Anna de Noailles by Claude Mignot-Ogliastri

December 10, 2009 at 7:16 pm (Uncategorized)

Anna de Brancovan, comtesse de Noailles (1876 – 1933), a Greek-Rumanian princess, born and living in Paris, ascribed her poetic vocation to her childhood among musicians and to her garden in Amphion near Lake Geneva. Famous for her poems since she was 24 years old, and also a prodigious speaker among her contemporaries, she awoke languishing French literature and led “the invasion of women authors” before her friend Colette, whose later glory has survived better.

Noailles was rather forgotten in 1986, when I began my publications about her — currently available only in libraries except for the Cocteau-Noailles Correspondence, ed. Gallimard, Cahiers Cocteau no. 11, 1989. My monograph, Anna de Noailles (éd. Méridieus – Klincksieck, 1989, 456 pp.), full of unpublished documents, throws light on her formation, her literary start, her loves often struck down by death : Barrès, Henri Franck — who in 1908 – 1912 led her to renew her inspiration and to contribute to the N.R.F. — Edmond Rostand, Henri Gans. And her friends : Proust, Cocteau, Mauriac, Valèry, Jean Rostand… This survey also deals with the genesis, originality and reception of her works : after Po¬emes d’Enfance (in fact written at the age of 18), her “naturisme” sparkles in Le Cœur Innombrable (1901) and L’Ombre des Jours (1902), written before she encountered Francis Jammes’s poetry. Afterwards, in spite of illness, 17 volumes (9 verse and 8 prose works : novels, short stories, prose poems) came out during 30 years and obtained a world fame.
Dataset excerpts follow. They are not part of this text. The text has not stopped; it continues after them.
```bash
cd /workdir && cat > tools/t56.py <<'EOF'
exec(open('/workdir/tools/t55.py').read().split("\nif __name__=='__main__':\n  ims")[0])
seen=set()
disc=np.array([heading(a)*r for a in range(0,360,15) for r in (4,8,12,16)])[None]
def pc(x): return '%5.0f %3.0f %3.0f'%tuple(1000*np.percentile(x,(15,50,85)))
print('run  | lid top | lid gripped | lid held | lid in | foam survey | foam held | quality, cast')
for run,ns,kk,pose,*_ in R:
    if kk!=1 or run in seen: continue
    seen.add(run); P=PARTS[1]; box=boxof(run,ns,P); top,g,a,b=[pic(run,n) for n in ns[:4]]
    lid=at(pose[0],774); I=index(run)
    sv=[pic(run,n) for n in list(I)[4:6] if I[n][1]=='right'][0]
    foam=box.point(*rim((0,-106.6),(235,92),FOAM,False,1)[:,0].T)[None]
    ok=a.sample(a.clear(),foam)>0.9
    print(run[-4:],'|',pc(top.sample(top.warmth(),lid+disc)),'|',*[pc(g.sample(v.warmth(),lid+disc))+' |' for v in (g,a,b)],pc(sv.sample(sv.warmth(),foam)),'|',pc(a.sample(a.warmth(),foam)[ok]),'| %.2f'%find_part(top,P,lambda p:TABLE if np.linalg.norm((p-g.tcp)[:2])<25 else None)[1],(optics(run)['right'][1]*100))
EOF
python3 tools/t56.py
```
Anna de Noailles relives also through my separate editions of her Correspondence with Loti, Jammes, Gide, Cocteau and, more recently, my revelation (long forbidden) of the Noailles-Barrès Correspondence éd. L’Inventaire, Paris, 1994, 838 pp.

My works amend clichés : Noailles ‘pagan’? but she was nostalgic for “un dieu fraternel”; ‘oriental’ ? but chiefly in a dream; ‘Muse of Gardens’ ? more poet of life, dance, jubilation, distress (hence her hold on young readers as revealed in my study about the review Les Essais, 1904-1906, which she sponsored). Behind her traditional metrics, she breaks the Carte4siajn discourse, the corset of sonnet, the matrix of abstract vocabulary replaced by plain sensations and puissant cries. Her aesthetics of snapshot and surprise liberate our spontaneity, open our fancy to a poetic of motion, verticality, where body mingles with space, confronts love and death.

Claude Mignot-Ogliastri, Université Paul Valèry, Montpellier, France.

Note :  I am deeply grateful to Mme Claude Mignot-Ogliastri,  who has, by her writings, done so much to keep the memory of Anna de Noailles alive, for this piece which I invited her to contribute. Mme Mignot’s English is virtually perfect and, though authorised to make any corrections  I deemed necessary, I did no more than change one or two words.    Sebastian Hayes

1 Comment

  1. Van Etten said,

    Perhaps also change “awoke” to “awakened”?